Wendell Tucker

No. 14
- Position: Wide receiver

Personal information
- Born: September 4, 1943 (age 82) Philadelphia, Pennsylvania, U.S.
- Listed height: 5 ft 10 in (1.78 m)
- Listed weight: 185 lb (84 kg)

Career information
- High school: Benjamin Franklin (Philadelphia)
- College: South Carolina State
- NFL draft: 1966: undrafted

Career history
- Kansas City Chiefs (1966)*; Los Angeles Rams (1967–1970); Dallas Cowboys (1971)*; Denver Broncos (1971)*; Miami Dolphins (1972)*;
- * Offseason and/or practice squad member only

Career NFL statistics
- Games played: 43
- Receptions: 57
- Receiving yards: 983
- Touchdowns: 11
- Stats at Pro Football Reference

= Wendell Tucker =

American football player (born 1943)

Wendell Edward Tucker (born September 4, 1943) is an American former professional football player who was a wide receiver for the Los Angeles Rams of the National Football League (NFL). He was also a member of the Kansas City Chiefs of the American Football League (AFL). He played college football for the South Carolina State Bulldogs.

==Early life==
Tucker attended Benjamin Franklin High School. He accepted a football scholarship from South Carolina State University, where he practiced football and track. In 1963, he was forced to interrupt his college career to spend 2 years in military service.

==Professional career==
===Kansas City Chiefs===
Tucker was signed as an undrafted free agent by the Kansas City Chiefs of the Kansas City Chiefs after the 1966 AFL draft. He spent the year in the taxi squad.

===Los Angeles Rams===
In 1967, he was signed as a free agent by the Los Angeles Rams of the National Football League. He spent most of his first season on the taxi squad. He appeared in 7 games as a punt return specialist.

In 1968, he was a backup behind starting flanker Bernie Casey. His first meaningful performance came in the eleventh game against the New York Giants, when both Casey and Pat Studstill were injured, he had a 60-yard touchdown reception and would be used as deep threat for the rest of the season, registering a total of 7 catches for 124 yards and 4 touchdowns.

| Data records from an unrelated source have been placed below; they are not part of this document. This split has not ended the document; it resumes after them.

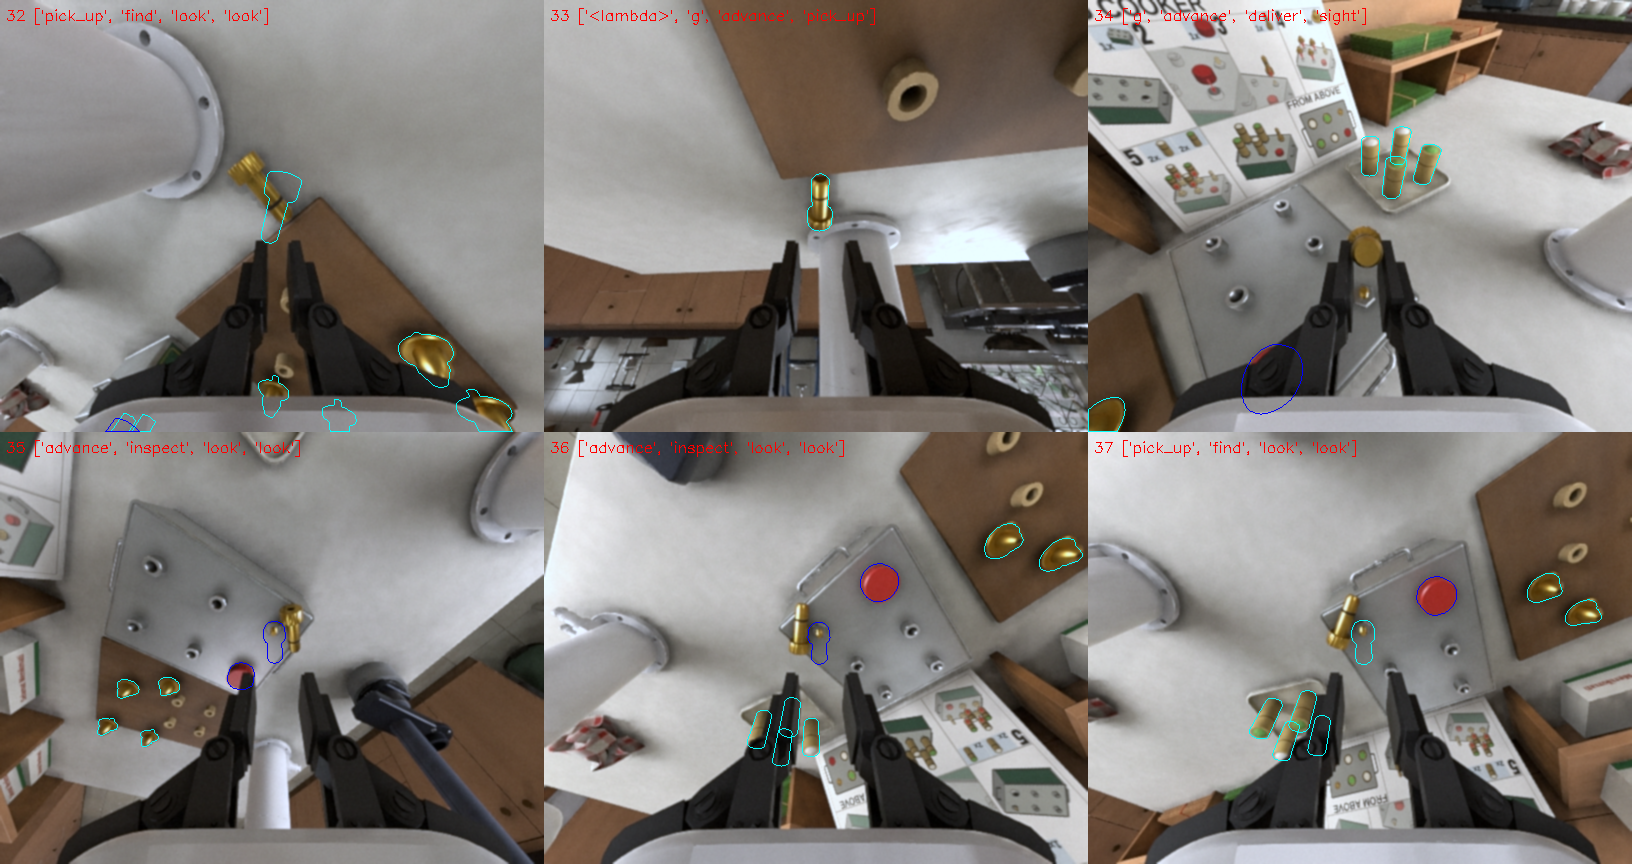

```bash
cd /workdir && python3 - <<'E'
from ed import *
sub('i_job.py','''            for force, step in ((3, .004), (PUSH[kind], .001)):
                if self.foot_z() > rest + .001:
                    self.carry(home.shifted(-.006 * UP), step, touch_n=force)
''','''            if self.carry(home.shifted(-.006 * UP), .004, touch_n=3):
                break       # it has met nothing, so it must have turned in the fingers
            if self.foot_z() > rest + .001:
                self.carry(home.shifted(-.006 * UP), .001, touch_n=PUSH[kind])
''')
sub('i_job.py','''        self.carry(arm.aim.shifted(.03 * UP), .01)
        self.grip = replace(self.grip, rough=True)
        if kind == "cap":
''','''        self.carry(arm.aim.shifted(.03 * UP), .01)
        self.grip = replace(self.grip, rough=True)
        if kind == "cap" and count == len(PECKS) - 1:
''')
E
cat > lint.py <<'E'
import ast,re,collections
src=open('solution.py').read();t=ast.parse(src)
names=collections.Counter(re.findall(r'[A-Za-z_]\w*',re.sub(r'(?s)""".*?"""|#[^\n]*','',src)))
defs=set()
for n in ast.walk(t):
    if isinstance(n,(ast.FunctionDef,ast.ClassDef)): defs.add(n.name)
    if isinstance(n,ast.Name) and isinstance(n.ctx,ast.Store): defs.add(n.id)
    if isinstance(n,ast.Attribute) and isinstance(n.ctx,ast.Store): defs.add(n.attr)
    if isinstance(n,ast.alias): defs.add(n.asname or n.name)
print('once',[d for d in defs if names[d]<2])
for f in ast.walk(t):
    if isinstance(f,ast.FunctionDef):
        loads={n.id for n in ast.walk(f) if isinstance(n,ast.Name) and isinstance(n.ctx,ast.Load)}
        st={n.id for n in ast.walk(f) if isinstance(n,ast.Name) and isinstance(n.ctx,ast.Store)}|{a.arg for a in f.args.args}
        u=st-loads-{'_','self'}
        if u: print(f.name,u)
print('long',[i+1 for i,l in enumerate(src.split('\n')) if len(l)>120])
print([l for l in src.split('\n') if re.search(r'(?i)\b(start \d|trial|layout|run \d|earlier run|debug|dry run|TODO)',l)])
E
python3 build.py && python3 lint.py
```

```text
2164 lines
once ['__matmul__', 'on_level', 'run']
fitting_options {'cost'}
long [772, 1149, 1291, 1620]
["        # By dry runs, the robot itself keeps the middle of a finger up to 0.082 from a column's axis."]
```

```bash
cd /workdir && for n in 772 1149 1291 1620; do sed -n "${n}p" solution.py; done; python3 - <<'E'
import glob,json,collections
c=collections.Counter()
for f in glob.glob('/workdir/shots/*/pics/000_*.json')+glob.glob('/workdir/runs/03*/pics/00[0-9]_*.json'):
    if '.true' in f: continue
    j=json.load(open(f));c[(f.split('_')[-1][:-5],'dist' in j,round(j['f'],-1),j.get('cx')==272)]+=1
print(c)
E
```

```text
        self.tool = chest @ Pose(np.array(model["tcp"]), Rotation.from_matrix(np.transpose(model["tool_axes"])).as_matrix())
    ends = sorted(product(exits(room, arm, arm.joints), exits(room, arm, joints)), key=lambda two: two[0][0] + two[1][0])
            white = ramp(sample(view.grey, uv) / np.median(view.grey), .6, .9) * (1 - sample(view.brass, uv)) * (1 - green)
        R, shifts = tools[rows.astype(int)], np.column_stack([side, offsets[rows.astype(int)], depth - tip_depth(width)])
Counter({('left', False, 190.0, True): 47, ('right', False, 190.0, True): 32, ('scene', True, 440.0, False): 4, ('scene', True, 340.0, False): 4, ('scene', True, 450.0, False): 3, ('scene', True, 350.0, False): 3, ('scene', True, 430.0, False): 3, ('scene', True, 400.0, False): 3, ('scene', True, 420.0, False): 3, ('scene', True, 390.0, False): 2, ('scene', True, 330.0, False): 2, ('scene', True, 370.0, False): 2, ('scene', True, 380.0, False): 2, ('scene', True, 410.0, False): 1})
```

In 1969, he became the starting flanker after Casey's retirement. It would prove to be his most productive season, while playing opposite wide receiver Jack Snow, he caught 38 passes for 629 yards and 7 touchdowns, including a 93 yarder against the San Francisco 49ers for the Coastal Division champion Rams. The next year, he was hampered by injuries and his numbers dropped to 12 receptions for 230 yards in 12 games.

On May 19, 1971, Tucker was traded along with Billy Truax to the Dallas Cowboys in exchange for wide receiver Lance Rentzel. He finished his career with 57 receptions for 983 yards and 11 touchdowns.

===Dallas Cowboys===
In 1971, he was unable to regain his trademark speed because of a previous knee injury and was released on August 17.

===Denver Broncos===
On August 18, 1971, we was signed as a free agent by the Denver Broncos. He was released before the start of the season.

===Miami Dolphins===
On August 1, 1972, he was acquired by the Miami Dolphins, but was later placed on the injured reserve list on September 14.